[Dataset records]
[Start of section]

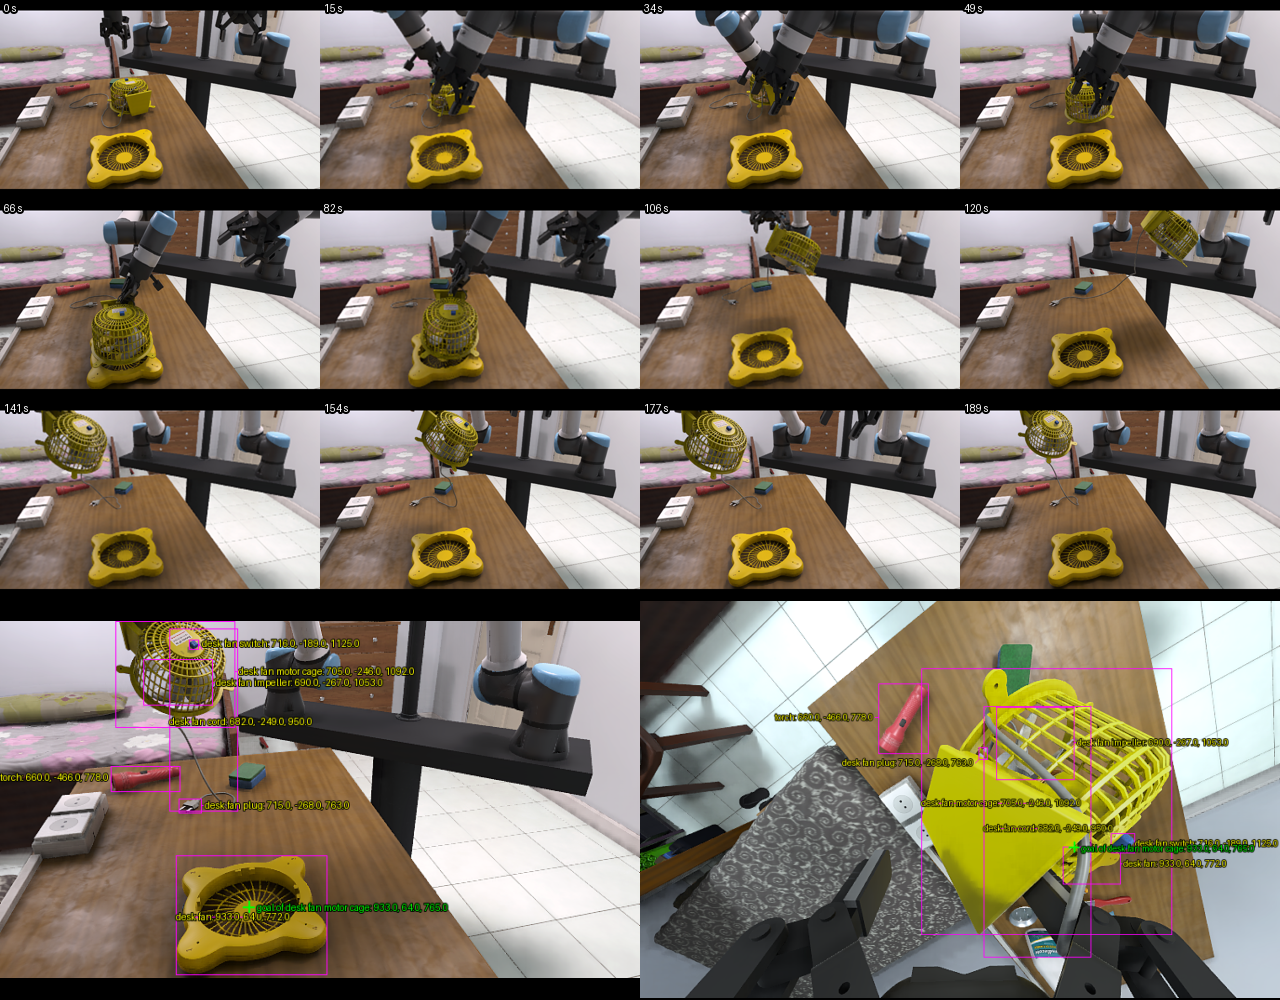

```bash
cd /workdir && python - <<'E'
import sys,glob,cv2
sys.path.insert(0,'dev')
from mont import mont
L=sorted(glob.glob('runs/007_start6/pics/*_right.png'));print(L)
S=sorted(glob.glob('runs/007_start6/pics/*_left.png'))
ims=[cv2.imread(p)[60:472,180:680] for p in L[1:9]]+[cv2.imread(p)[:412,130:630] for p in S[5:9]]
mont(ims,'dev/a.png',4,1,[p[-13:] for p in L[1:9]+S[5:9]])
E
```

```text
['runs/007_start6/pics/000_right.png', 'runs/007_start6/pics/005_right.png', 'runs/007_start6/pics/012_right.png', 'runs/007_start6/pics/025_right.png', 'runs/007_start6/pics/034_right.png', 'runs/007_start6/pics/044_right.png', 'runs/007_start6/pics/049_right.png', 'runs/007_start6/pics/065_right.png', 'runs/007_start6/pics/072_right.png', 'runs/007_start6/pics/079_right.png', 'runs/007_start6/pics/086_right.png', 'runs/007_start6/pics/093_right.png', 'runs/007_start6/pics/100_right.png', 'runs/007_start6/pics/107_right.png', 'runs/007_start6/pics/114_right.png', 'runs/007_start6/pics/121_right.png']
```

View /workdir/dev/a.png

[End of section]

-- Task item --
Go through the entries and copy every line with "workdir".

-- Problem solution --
cd /workdir && python - <<'E'
View /workdir/dev/a.png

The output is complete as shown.